YOU EAT YOUR VEGIES JOHN THEY'RE GOOD FOR YOUR HEALTH
Take a perfectly good vegetable and make it a cardio-killer with all that slathered butter & cream. Heck! Em' plain and green! Yum.
I only read the panchetta and vidalia recipe as that is a typical combination for me and I wanted to see how someone else might do it. I'm very surprised by all the extra work and inneficiency this writer suggests.
I used a cast iron pan for starters. I get it extremely hot and add either bacon or salted pork belly, sliced in half Brussels and onions. I leave it alone as much as possible to really let the ingredients brown. Flip once or trice over a total of 3 minutes. Place in oven at 350 and leave alone for about 8 minutes.
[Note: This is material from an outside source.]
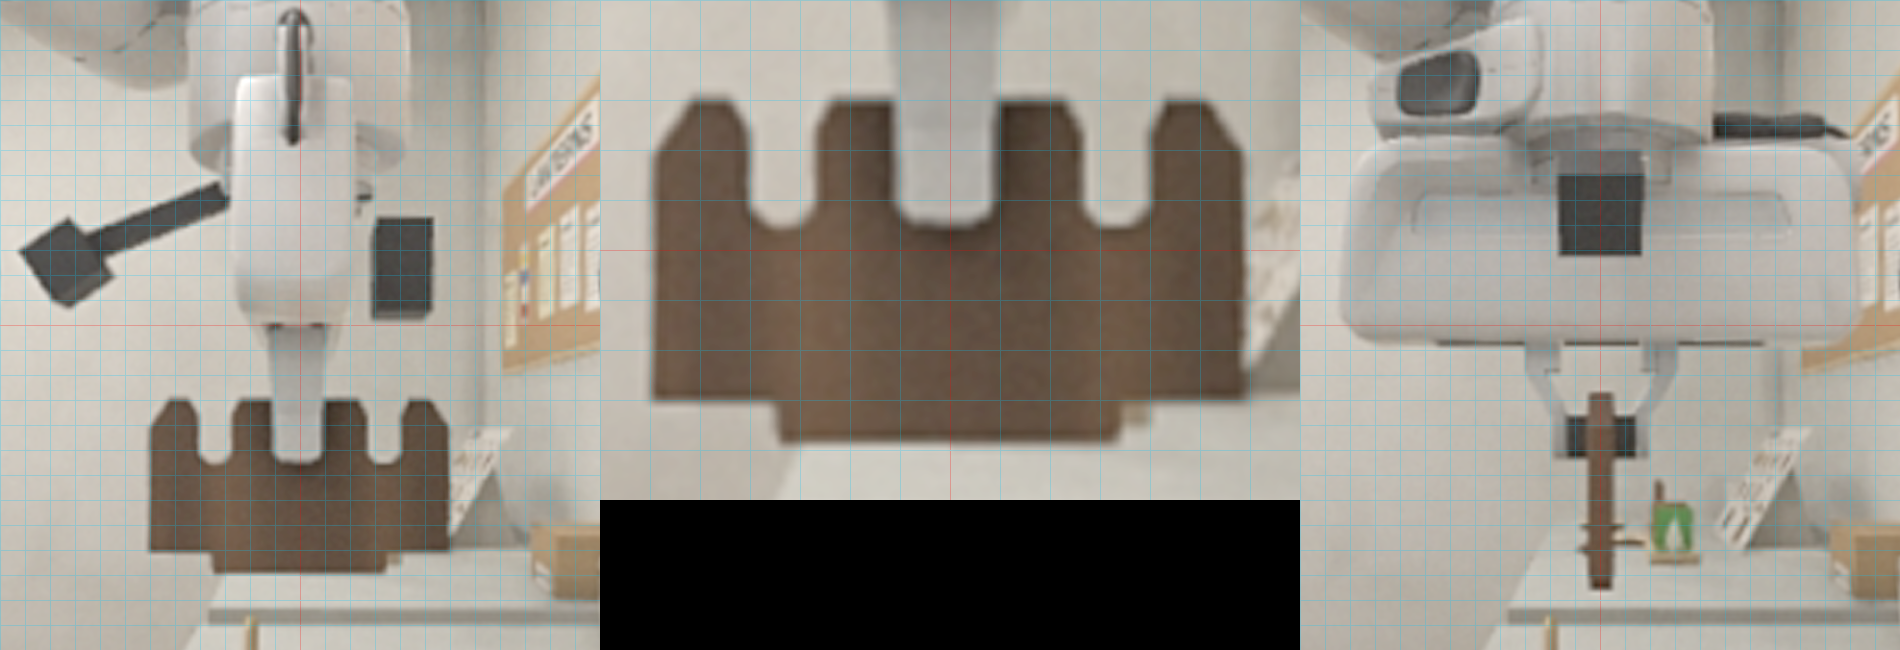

They are done and perfect at that point, although you can still season for taste.
One pan, easy clean up., perfect result.
julienned onions, that is.
Efficient & delicious. This is how the real world needs to cook - one pan, not to many steps. Thanks!
Now here is something a fat person would never eat.
Wanna bet? My brother-in-law cooks them by boiling them lightly in what is basically a butter sauce. I do NOT want to know how many calories is in them, but that's not going to stop me from eating them!
So, what you are saying is that he is a cow.
And you as well.
And you are an @sshole.
Red Wolf is a Marquee Blog troll. A really bad one at that. Just ignore the lame, brain dead buffoon.
I like to cut them in half and steam them; meanwhile saute some onion and diced apples; combine.
Or cut them in half, steam them, saute some onion, combine, pour in a little orange juice.
ct: I like your style, but all I need is boiled brussel sprouts, not overcooked, and I am fine. When the boiled water and the natural juices of the vegetables are combined I find it tastes kind of sweet.
Brussel Sprouts are not part of any food group. My mum made me eat one when we had them at meal times as a kid and I perfected swallowing it whole! I'm 52 now, still cann't stand the things...
THE TASTE OF THINGS COMES FROM THE RECEPTERS IN/ON THE TONGUE. SOME OF US LIKE SOUR/ACID
FOODS/DRINK OTHERS LIKE SWEET ITEMS AS IN CANDY/SUGARS. THEN THERE ARE RECEPTOR FOR SALT. AND POTATO CHIPS ARE TOPS. IT IS IN OUR DNA AND PASSED DOWN FROM PARENTS. EAT/DRINK WHAT YOU ENJOY. PLEASE DO NOT DISPARAGE SOMEONE ELSE'S TASTES/TONGUE!